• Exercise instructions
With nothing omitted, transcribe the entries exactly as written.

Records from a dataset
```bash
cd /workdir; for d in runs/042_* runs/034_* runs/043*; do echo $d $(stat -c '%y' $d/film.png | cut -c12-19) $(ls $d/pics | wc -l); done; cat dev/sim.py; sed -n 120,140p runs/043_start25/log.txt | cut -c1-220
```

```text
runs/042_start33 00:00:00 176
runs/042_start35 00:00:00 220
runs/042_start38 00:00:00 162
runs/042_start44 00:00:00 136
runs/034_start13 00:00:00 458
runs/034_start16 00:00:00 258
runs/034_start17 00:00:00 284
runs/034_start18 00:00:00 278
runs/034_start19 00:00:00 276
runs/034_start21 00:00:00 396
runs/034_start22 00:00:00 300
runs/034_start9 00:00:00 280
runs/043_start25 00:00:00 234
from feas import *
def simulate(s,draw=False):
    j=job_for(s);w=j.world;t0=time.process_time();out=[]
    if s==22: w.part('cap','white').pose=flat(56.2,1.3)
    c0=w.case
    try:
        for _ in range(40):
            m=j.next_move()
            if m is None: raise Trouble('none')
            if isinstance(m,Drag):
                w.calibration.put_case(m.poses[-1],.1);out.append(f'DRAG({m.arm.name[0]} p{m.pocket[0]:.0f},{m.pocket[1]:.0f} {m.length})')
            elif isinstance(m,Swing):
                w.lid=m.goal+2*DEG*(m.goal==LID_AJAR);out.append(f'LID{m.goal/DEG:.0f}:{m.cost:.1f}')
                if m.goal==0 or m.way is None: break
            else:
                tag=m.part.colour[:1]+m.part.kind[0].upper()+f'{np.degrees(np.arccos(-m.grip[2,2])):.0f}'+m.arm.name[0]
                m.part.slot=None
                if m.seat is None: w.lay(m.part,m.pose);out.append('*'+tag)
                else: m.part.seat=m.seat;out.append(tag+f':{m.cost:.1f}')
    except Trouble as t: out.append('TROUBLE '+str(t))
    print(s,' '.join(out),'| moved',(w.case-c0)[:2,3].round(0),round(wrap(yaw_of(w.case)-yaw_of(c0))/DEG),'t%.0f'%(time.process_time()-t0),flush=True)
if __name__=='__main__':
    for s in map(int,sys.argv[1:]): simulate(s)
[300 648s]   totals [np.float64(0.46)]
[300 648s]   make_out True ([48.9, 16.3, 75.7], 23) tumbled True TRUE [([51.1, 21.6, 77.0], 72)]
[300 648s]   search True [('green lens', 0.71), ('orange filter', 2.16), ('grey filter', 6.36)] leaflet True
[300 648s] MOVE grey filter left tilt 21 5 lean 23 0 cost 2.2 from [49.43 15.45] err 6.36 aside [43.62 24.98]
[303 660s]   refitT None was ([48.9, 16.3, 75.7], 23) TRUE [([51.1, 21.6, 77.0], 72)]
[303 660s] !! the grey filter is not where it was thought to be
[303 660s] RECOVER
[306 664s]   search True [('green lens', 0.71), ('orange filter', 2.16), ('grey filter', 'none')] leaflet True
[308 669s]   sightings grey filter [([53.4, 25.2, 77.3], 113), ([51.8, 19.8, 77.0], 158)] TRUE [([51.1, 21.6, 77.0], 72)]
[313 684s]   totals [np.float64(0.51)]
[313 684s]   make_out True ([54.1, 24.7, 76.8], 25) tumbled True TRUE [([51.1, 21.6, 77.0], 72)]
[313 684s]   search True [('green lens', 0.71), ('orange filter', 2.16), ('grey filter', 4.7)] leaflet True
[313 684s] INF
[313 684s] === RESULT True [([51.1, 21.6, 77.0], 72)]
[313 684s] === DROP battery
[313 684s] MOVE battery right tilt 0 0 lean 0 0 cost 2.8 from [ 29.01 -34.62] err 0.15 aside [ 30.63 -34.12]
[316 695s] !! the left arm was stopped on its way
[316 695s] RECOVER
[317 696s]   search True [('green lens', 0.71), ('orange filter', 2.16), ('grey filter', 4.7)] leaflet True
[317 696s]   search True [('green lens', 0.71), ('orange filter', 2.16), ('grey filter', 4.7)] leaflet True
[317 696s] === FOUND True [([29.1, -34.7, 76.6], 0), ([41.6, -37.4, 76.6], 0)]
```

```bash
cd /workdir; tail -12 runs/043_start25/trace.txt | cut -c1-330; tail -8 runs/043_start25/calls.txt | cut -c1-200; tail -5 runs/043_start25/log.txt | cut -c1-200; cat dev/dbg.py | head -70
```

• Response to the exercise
```bash
cd /workdir; for d in runs/042_* runs/034_* runs/043*; do echo $d $(stat -c '%y' $d/film.png | cut -c12-19) $(ls $d/pics | wc -l); done; cat dev/sim.py; sed -n 120,140p runs/043_start25/log.txt | cut -c1-220
```

```text
runs/042_start33 00:00:00 176
runs/042_start35 00:00:00 220
runs/042_start38 00:00:00 162
runs/042_start44 00:00:00 136
runs/034_start13 00:00:00 458
runs/034_start16 00:00:00 258
runs/034_start17 00:00:00 284
runs/034_start18 00:00:00 278
runs/034_start19 00:00:00 276
runs/034_start21 00:00:00 396
runs/034_start22 00:00:00 300
runs/034_start9 00:00:00 280
runs/043_start25 00:00:00 234
from feas import *
def simulate(s,draw=False):
    j=job_for(s);w=j.world;t0=time.process_time();out=[]
    if s==22: w.part('cap','white').pose=flat(56.2,1.3)
    c0=w.case
    try:
        for _ in range(40):
            m=j.next_move()
            if m is None: raise Trouble('none')
            if isinstance(m,Drag):
                w.calibration.put_case(m.poses[-1],.1);out.append(f'DRAG({m.arm.name[0]} p{m.pocket[0]:.0f},{m.pocket[1]:.0f} {m.length})')
            elif isinstance(m,Swing):
                w.lid=m.goal+2*DEG*(m.goal==LID_AJAR);out.append(f'LID{m.goal/DEG:.0f}:{m.cost:.1f}')
                if m.goal==0 or m.way is None: break
            else:
                tag=m.part.colour[:1]+m.part.kind[0].upper()+f'{np.degrees(np.arccos(-m.grip[2,2])):.0f}'+m.arm.name[0]
                m.part.slot=None
                if m.seat is None: w.lay(m.part,m.pose);out.append('*'+tag)
                else: m.part.seat=m.seat;out.append(tag+f':{m.cost:.1f}')
    except Trouble as t: out.append('TROUBLE '+str(t))
    print(s,' '.join(out),'| moved',(w.case-c0)[:2,3].round(0),round(wrap(yaw_of(w.case)-yaw_of(c0))/DEG),'t%.0f'%(time.process_time()-t0),flush=True)
if __name__=='__main__':
    for s in map(int,sys.argv[1:]): simulate(s)
[300 648s]   totals [np.float64(0.46)]
[300 648s]   make_out True ([48.9, 16.3, 75.7], 23) tumbled True TRUE [([51.1, 21.6, 77.0], 72)]
[300 648s]   search True [('green lens', 0.71), ('orange filter', 2.16), ('grey filter', 6.36)] leaflet True
[300 648s] MOVE grey filter left tilt 21 5 lean 23 0 cost 2.2 from [49.43 15.45] err 6.36 aside [43.62 24.98]
[303 660s]   refitT None was ([48.9, 16.3, 75.7], 23) TRUE [([51.1, 21.6, 77.0], 72)]
[303 660s] !! the grey filter is not where it was thought to be
[303 660s] RECOVER
[306 664s]   search True [('green lens', 0.71), ('orange filter', 2.16), ('grey filter', 'none')] leaflet True
[308 669s]   sightings grey filter [([53.4, 25.2, 77.3], 113), ([51.8, 19.8, 77.0], 158)] TRUE [([51.1, 21.6, 77.0], 72)]
[313 684s]   totals [np.float64(0.51)]
[313 684s]   make_out True ([54.1, 24.7, 76.8], 25) tumbled True TRUE [([51.1, 21.6, 77.0], 72)]
[313 684s]   search True [('green lens', 0.71), ('orange filter', 2.16), ('grey filter', 4.7)] leaflet True
[313 684s] INF
[313 684s] === RESULT True [([51.1, 21.6, 77.0], 72)]
[313 684s] === DROP battery
[313 684s] MOVE battery right tilt 0 0 lean 0 0 cost 2.8 from [ 29.01 -34.62] err 0.15 aside [ 30.63 -34.12]
[316 695s] !! the left arm was stopped on its way
[316 695s] RECOVER
[317 696s]   search True [('green lens', 0.71), ('orange filter', 2.16), ('grey filter', 4.7)] leaflet True
[317 696s]   search True [('green lens', 0.71), ('orange filter', 2.16), ('grey filter', 4.7)] leaflet True
[317 696s] === FOUND True [([29.1, -34.7, 76.6], 0), ([41.6, -37.4, 76.6], 0)]
```

```bash
cd /workdir; tail -12 runs/043_start25/trace.txt | cut -c1-330; tail -8 runs/043_start25/calls.txt | cut -c1-200; tail -5 runs/043_start25/log.txt | cut -c1-200; cat dev/dbg.py | head -70
```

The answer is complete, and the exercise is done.